Like most people I don’t enjoy being corrected, but I still prefer to find out about my mistakes in order to improve myself and so as not to (continue) look(ing) ignorant.

Comments

  1. I certainly perfer correction to have everyone see me saying something wrong!

  2. mother in israel says

    Anon, the problem is when you are not sure whether someone wants certain parts to be left uncovered. . .

  3. You are so right, especially when correcting the person can save them later embarassment and even it it means an uncomfortable moment for you. I once told the sales guy in a kids shoes store that his fly was unzipped. I whispered it softly, we were both uncomfortable for a moment, but he was so thankful.

  4. Lion in Zion says

    uh,you,have,a,mistake,in,
    the,first,sentence

  5. Lion in Zion says

    oh,and,in,the,second,sentence,as,well,:)

  6. mother in israel says

    Thank you, I caught the first one. Do you mean that the second is a run-on sentence? I cut out one comma, but will leave the rest. If you mean something else please be more explicit.
    Anyone else?

  7. mother in israel says

    Maybe I can pretend I made the mistakes on purpose?

  8. Lion in Zion says

    “had became”

  9. Lion in Zion says

    ABBI:
    trust,me,it,is,easier,to,read,with,
    the,commas,than,without,them
    see(and,learn,from)
    http://agmk.blogspot.com/2008/11/onemorecomputerlesson.html#links

  10. LOZ, dude, what’s up with your comments? The commas are driving me crazy!
    I agree, I think correcting is the best way to go, as gently as possible.
    I try to be as accepting as possible when people correct me. I doesn’t always work.

  11. I also certainly prefer to be corrected quietly and quickly than to continue making the same mistake.

  12. I always tended to correct people. Now I get paid for it!

  13. Thanks!

  14. mother in israel says

    TC–Me too.
    I-D–I don’t work in a school but I am a teacher at heart.
    ON–You’re welcome?
    ZR–Absolutely, deciding whether to correct is a question of sensitivity and judgment.

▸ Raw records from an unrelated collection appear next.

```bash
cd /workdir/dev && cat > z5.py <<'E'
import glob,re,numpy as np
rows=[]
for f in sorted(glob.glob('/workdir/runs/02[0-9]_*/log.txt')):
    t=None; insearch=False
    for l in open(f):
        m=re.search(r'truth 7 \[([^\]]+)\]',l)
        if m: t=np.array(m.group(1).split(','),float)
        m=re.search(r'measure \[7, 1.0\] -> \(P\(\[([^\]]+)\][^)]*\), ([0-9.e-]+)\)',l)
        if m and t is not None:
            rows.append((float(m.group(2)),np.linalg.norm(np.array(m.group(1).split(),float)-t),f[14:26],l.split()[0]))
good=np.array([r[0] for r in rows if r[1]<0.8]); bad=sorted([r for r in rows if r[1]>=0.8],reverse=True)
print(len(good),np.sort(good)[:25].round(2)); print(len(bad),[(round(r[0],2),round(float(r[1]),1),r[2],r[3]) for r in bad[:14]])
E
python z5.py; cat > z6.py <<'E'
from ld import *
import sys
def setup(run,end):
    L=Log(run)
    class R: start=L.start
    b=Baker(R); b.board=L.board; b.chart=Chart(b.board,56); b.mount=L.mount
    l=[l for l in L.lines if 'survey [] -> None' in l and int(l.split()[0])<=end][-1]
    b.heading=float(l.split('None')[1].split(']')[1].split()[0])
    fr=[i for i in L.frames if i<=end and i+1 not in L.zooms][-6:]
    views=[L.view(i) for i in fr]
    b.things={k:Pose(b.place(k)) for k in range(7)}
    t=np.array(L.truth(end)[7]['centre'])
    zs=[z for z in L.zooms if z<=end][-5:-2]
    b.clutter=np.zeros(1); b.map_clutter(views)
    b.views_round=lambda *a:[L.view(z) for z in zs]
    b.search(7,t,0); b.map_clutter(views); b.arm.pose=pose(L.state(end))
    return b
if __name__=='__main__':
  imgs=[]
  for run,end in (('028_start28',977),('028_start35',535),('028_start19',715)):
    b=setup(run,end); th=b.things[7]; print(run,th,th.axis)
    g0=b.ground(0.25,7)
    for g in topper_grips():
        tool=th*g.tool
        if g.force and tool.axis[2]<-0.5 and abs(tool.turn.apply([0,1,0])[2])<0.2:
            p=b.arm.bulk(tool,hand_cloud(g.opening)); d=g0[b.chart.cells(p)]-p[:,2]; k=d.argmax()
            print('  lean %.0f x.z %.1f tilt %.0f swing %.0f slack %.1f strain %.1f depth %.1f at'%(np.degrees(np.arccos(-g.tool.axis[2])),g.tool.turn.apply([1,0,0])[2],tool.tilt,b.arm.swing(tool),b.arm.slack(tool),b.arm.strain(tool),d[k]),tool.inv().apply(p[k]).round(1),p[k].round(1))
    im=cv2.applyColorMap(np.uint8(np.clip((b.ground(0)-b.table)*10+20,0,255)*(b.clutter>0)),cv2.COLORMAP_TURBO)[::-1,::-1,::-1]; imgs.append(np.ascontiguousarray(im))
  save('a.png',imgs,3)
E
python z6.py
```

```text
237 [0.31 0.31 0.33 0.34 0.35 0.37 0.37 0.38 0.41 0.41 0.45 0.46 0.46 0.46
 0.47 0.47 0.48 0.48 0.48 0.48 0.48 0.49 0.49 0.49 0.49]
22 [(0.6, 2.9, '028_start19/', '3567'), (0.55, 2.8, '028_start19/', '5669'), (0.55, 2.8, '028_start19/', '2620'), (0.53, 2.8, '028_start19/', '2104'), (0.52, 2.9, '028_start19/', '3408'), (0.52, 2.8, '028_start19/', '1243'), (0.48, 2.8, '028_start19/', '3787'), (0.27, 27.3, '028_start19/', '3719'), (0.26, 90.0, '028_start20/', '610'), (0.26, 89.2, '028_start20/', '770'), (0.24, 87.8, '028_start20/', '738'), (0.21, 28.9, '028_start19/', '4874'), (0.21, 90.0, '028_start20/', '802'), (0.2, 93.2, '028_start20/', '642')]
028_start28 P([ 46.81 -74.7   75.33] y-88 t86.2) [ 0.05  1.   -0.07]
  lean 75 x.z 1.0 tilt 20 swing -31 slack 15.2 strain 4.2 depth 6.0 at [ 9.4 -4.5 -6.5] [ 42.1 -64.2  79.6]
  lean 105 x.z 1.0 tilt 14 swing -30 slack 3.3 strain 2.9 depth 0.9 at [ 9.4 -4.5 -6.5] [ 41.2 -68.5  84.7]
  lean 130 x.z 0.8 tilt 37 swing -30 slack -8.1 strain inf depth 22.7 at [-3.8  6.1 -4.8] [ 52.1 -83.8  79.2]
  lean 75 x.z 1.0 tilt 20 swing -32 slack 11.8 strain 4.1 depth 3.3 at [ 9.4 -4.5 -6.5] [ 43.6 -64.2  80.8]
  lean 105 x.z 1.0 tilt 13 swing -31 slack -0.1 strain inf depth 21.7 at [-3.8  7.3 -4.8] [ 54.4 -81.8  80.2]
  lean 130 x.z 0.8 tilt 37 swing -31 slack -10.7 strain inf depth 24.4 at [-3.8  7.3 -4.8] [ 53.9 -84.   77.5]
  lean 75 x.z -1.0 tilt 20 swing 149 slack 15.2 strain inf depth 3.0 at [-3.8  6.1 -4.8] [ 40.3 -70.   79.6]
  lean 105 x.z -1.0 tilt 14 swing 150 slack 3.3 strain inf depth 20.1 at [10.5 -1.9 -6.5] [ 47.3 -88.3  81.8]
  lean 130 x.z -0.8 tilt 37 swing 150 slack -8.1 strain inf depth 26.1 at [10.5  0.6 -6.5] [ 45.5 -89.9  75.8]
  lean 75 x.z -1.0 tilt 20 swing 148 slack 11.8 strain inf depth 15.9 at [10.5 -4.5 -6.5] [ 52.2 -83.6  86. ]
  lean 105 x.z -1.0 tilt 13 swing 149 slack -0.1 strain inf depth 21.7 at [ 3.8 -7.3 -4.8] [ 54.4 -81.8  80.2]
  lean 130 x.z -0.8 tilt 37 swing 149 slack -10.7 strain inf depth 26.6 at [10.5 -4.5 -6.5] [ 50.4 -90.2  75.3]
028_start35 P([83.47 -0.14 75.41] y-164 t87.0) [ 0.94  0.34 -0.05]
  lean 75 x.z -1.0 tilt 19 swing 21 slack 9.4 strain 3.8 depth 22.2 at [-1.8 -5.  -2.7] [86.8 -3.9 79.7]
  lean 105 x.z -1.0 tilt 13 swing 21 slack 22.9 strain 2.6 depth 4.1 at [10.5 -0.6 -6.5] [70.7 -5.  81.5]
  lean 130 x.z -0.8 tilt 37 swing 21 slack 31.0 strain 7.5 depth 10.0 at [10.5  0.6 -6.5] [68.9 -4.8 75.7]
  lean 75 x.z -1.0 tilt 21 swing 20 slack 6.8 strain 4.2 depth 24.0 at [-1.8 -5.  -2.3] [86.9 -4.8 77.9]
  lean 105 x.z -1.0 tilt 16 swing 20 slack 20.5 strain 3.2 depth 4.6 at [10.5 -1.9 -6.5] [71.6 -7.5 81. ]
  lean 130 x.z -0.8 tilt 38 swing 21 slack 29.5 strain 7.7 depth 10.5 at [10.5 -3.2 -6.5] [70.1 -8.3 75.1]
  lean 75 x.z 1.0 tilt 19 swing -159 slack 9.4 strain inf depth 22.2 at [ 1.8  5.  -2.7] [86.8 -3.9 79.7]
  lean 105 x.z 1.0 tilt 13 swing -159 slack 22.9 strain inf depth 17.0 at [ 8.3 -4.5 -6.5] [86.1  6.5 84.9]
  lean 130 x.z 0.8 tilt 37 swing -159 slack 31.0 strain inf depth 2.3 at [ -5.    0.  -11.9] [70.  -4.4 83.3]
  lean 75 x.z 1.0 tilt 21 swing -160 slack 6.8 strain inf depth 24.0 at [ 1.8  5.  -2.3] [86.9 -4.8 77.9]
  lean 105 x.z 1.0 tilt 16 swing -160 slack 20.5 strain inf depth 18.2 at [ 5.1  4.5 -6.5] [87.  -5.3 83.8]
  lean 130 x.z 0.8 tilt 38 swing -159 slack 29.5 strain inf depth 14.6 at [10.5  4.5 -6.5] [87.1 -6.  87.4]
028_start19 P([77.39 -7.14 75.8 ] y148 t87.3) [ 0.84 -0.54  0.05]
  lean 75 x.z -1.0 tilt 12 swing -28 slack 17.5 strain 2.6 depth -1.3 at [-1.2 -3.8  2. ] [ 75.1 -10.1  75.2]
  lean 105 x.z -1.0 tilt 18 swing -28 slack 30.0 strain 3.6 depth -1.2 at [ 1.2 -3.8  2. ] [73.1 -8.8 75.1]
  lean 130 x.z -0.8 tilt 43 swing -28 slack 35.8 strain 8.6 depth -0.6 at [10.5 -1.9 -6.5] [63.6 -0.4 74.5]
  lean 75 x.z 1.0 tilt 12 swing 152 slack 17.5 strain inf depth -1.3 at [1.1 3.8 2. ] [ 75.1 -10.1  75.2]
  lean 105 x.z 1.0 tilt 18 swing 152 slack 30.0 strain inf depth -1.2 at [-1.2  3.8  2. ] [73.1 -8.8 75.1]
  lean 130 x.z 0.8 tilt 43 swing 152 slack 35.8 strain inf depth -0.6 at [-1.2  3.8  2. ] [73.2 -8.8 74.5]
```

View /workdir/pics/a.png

  15. If it is something he doesn’t know he is doing wrong and he will listen to you when you correct him then ok. But if he is doing something wrong intentionally and you know that he won’t listen, why should you correct him?

  16. I don’t mind being corrected, especially when I make Hebrew mistakes- there’s a good chance I’ll remember the right way to say something if someone corrects me because the act of being corrected makes it stick in my memory (sorry that sentence was so wordy!)
    When I first moved to Israel I went into a photo shop and said that I had some “negativim liftoach.” The girl gently told me that it was “lefateach.” She apologized if she was rude in correcting me, but I thanked her. I always remembered the right word after that!

  17. I figure most people get enough “correcting.” They don’t need to hear it from me. And even in therapy, we have to be pretty far along before I would even think about it.

  18. That was a thanks because I appreciate being corrected.

  19. mother in israel says

    RR–when I moved here Israelis were more blunt about correcting. They saw it as their duty to new olim. Now they are more sensitive, or else they are jealous of my English!
    TD–therapy is a different story.
    ON–you’re welcome again.
    Mark–since so much of my English now involves reading/writing, I have been embarrassed more than once by mispronouncing an English word.

  20. That’s why I almost always use a language that I know (English, Hebrew) rather than one that I might only know a few words/phrases (Yiddish, Italian, Spanish) or even a bunch of functional parts (German). An English speaker should use English rather than Yiddish.
    But even in English, after using it for nearly 50 years, I still make mistakes. About 3 weeks ago, I learned that I had been mispronouncing “lichen” all my life! I also mispronounced many words (antique, awry, etc) as a kid because, as a voracious reader, I learned so many of them from reading rather than hearing.